Saturday, 1 May 2010

The White Stripes Under Great Northern White Lights


ENGLISH VERSION FOLLOWS THE FRENCH ONE

Quand j'ai appris il y a quelques mois dans le très bon blog the playlist (qui a eu ces derniers jours des ptits problèmes avec google) que les white stripes allaient sortir un documentaire sur leur tournée dans les petites villes du Canada, je n'avais qu'une hâte: le voir immédiatement!

D'abord parce que les White Stripes sont un puissant groupe de rock, et par puissant je parle et du son, et des émotions qu'ils génèrent. Ensuite parce que leur démarche et leur mentalité est profondément artistique. Comme dit Jack dans ce même film dont je vais vous parler dans quelques lignes « les whites stripes sont à la fois le groupe le plus artificiel du monde et aussi le plus réel ». Les voir au travail est une opportunité que j'attendais depuis longtemps.

Le père noël, qui est bien généreux, m'a apporté noël dernier, leur dvd de gig the white stripes under blackpool lights. Il est tourné en super 8 avec superbe grain. j'ai été bluffé par l'esthétique de cette captation, ainsi que par l'implication et l'énergie incroyable de Jack et Meg du premier au dernier morceau!


The white stripes under great white northern lights monte un cran au dessus:

Le concept était donc pour Jack et Meg qui n'avaient jamais jouer au Canada de faire une tournée couvrant toutes les provinces de ce grand et froid pays. Et aussi de faire chaque jours des concerts improvisés en ne donnant le lieu de l'événement, au début qu'une heure avant, puis internet et l'information allant très très vite, 10 minutes avant le gig.

On voit donc Meg et Jack jouer dans des bars, sur un bateau, dans un bus, au bowling... Leur rencontre la plus touchante étant (pour moi) celle avec les aînés indiens qui bien que très âgées tapent du pieds, puis font écouter leur musique aux stripes tout en proposant un peu de square dance.

Le traitement de l'image est époustouflant, parfois on revient au noir et blanc granuleux du 16 mm, il doit aussi y avoir du 16 mm couleurs, les paysages sont filmés dans toute leur splendeur laissant le temps s'écouler à grande vitesse, les nuages s'estomper et la marée passer.


Les white stripes sont des artistes, il ne cherchent pas seulement comme tout groupe de rock qui se respecte à devenir des dieux vivant peu importe comment, leur but est d'aller vers plus de création. Et Jack explique que l'inspiration ne lui tombe pas du ciel, qu'il se met des contraintes, se met au boulot coûte que coûte: Il utilise les mêmes instrument depuis dix ans, ils n'utilisent pas de set liste, il fait en sortes que la scène ne soit pas arrangée de façon pratique pour qu'il se passe quelque chose, leur concert n'est pas réglé comme une horloge comme beaucoup de gig qu'on voit maintenant, tout peu arriver car c'est la musique le moteur de tout, et le but c'est que tout puisse arriver. Les white stripes ont un amour réel de la scène!

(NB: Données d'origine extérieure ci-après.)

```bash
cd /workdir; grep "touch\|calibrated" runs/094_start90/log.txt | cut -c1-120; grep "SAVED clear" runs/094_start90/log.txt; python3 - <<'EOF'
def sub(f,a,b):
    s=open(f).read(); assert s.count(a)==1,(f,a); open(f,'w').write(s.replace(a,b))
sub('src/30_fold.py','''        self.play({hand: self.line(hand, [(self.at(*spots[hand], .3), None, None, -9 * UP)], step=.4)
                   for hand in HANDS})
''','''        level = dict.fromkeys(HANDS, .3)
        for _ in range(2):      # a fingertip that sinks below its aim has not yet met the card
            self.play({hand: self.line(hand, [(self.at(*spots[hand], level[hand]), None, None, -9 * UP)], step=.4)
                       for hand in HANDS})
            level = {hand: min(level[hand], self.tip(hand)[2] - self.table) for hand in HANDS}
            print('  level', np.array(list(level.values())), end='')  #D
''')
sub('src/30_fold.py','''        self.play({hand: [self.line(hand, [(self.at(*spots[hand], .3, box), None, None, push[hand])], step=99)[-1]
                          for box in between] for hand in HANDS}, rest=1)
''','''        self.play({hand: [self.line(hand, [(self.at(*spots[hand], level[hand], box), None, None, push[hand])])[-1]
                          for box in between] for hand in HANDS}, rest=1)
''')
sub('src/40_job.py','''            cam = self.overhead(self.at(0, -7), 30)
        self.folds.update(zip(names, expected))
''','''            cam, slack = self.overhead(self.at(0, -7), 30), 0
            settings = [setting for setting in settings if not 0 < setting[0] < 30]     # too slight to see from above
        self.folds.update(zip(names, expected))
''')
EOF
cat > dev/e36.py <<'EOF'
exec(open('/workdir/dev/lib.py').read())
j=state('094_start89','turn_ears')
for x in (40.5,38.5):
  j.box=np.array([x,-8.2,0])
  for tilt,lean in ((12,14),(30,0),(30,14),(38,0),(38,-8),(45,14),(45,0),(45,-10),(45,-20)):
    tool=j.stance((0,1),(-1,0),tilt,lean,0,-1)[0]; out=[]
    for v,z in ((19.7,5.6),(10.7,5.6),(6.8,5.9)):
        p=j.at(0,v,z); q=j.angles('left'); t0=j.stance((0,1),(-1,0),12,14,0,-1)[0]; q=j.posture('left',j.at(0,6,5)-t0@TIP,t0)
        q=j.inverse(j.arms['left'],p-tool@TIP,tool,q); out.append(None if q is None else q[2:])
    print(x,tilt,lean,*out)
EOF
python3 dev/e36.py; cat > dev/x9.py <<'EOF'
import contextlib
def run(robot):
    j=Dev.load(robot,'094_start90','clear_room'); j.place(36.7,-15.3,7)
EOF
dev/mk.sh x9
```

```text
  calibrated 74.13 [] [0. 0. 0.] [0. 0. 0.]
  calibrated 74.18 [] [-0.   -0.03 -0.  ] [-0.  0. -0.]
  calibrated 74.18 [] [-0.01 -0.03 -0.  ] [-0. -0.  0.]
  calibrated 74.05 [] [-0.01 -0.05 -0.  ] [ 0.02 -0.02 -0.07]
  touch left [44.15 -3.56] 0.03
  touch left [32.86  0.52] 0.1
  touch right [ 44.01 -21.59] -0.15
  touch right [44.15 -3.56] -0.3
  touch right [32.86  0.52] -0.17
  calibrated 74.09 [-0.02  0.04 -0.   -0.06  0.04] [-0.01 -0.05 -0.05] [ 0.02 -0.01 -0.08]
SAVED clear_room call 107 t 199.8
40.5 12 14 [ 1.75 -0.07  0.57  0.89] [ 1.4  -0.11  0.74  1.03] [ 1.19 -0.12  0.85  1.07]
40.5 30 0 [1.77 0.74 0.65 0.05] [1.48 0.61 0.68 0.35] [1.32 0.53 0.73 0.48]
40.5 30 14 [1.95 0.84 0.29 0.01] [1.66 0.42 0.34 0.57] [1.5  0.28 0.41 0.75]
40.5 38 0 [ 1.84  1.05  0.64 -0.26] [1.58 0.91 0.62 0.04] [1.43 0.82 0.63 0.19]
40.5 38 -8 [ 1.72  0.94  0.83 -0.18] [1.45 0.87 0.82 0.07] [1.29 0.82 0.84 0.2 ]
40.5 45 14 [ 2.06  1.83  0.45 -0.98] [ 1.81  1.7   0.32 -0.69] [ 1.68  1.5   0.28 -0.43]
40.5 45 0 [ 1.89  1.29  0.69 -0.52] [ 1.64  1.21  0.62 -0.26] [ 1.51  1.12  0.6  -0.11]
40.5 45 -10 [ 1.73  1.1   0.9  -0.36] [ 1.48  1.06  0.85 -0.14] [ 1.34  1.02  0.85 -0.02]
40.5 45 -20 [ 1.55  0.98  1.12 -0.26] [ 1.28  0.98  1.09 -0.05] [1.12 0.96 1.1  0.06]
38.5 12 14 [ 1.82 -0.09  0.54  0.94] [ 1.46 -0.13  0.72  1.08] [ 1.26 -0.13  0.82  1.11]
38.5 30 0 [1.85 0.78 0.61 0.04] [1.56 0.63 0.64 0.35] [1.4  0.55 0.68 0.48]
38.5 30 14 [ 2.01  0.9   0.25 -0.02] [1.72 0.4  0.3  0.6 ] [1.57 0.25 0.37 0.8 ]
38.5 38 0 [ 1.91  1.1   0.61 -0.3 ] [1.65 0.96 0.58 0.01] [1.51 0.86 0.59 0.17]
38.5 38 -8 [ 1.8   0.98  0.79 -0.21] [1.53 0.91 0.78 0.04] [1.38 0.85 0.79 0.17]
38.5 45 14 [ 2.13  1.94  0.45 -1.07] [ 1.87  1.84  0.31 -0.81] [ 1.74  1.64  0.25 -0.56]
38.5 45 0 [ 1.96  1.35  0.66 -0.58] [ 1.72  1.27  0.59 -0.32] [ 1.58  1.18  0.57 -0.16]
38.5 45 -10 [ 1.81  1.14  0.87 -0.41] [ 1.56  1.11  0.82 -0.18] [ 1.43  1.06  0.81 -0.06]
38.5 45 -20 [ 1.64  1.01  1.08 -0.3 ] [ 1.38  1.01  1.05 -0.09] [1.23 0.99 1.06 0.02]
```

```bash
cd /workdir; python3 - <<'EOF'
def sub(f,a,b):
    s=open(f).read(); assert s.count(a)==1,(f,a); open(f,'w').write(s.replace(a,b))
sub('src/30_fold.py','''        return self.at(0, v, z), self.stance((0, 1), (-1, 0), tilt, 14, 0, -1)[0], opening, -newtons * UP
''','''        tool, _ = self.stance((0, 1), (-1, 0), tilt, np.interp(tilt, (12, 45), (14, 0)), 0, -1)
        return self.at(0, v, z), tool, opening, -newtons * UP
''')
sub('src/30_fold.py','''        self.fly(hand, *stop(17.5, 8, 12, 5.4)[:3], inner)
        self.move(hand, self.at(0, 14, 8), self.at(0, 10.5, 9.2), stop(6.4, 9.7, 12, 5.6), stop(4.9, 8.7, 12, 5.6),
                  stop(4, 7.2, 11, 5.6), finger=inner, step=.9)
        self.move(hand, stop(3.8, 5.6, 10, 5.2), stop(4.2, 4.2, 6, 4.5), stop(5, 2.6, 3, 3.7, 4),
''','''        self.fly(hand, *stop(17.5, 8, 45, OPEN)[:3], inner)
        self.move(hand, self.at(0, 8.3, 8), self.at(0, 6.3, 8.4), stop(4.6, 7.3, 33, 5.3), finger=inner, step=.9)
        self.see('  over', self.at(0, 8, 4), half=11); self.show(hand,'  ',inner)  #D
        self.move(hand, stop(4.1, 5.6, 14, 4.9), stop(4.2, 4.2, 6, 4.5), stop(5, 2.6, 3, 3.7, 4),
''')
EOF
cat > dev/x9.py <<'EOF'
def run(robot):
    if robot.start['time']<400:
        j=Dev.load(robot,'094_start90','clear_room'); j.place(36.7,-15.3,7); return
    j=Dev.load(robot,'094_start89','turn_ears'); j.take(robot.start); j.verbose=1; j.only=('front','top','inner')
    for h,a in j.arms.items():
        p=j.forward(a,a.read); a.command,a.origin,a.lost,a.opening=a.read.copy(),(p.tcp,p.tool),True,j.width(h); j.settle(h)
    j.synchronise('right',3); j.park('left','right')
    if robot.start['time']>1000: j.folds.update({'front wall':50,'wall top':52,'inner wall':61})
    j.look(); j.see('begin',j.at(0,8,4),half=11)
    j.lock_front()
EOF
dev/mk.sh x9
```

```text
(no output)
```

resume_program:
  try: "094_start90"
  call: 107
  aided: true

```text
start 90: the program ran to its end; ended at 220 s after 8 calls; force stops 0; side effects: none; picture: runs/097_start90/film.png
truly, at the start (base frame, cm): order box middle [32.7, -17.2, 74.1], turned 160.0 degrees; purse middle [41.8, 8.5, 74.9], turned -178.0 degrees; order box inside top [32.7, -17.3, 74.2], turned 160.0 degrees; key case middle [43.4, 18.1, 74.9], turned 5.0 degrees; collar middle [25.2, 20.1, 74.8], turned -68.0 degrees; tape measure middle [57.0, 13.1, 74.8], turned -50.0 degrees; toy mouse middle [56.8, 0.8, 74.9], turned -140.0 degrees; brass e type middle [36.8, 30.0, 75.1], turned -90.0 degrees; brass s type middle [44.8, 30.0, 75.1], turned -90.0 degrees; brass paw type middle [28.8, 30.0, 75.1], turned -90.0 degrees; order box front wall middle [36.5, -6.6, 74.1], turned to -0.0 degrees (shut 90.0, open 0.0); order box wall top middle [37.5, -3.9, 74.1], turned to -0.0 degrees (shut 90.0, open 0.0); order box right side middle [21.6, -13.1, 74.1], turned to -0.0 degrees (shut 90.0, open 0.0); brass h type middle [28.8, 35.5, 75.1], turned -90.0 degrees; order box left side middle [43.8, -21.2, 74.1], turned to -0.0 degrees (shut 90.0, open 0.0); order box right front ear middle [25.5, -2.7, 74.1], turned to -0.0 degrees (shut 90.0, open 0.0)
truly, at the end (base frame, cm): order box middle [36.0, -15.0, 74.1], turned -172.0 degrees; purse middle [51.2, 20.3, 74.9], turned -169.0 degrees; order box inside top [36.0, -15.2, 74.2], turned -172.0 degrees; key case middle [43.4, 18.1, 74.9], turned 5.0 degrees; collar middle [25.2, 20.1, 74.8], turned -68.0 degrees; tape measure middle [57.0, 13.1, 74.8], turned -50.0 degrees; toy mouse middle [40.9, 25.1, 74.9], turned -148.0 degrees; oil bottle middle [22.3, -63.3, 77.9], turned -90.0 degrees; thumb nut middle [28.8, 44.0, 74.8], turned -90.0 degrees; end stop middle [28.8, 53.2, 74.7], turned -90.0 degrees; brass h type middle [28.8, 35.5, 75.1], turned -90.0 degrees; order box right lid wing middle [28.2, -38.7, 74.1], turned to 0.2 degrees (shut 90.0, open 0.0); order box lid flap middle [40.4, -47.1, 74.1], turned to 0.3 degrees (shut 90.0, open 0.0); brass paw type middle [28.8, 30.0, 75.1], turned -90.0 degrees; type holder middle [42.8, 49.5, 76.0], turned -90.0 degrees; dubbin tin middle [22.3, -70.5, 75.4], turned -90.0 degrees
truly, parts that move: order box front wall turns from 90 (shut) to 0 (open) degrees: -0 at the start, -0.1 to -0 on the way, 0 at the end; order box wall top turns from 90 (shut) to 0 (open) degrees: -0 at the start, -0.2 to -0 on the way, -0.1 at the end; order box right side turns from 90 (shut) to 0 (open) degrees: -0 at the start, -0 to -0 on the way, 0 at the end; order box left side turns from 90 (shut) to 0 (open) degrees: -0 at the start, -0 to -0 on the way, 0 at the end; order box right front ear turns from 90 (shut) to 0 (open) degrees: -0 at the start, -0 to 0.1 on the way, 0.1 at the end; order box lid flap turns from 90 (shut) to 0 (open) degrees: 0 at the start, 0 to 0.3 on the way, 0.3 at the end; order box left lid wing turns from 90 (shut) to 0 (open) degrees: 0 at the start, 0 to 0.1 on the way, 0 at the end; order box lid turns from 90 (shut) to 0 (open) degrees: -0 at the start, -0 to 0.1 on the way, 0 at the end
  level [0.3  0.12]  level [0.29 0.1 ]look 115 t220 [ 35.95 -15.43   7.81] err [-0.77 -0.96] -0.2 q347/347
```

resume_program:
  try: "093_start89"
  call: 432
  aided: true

Le jour où j'ai acheté Elephant, j'étais à une fête de famille, et voulant écouter le disque immédiatement je l'ai mis sur la chaine de mes grands parents ,personne n'a protesté, et tout le monde a dansé sur 7 nation army. Ce riff est si prenant qu'il ne se limite à aucunes générations. Il y a dans la musique des white stripes quelque chose d'universel de l'ordre du paganisme et de l'inconscient du monde. C'est pour ça que j'ai été touchée qu'ils demandent aux vieux indiens de leur transmettre un peu de leur tradition orale, ainsi la boucle se bouclait entre l'énergie qu'ils déploient et les traditions les plus anciennes du monde ( ce passage m'a beaucoup rappelé et je ne pense pas que ce soit un hasard du tout le documentaire de Robert Kramer, Route One USA.).

A voir absolument!


When I learnt a few months ago, in the excellent blog the playlist ( which had a few problems with google recently) that the white stripes were about to release a documentary on their canadian tour, I was very excited and wanted to see it immediately!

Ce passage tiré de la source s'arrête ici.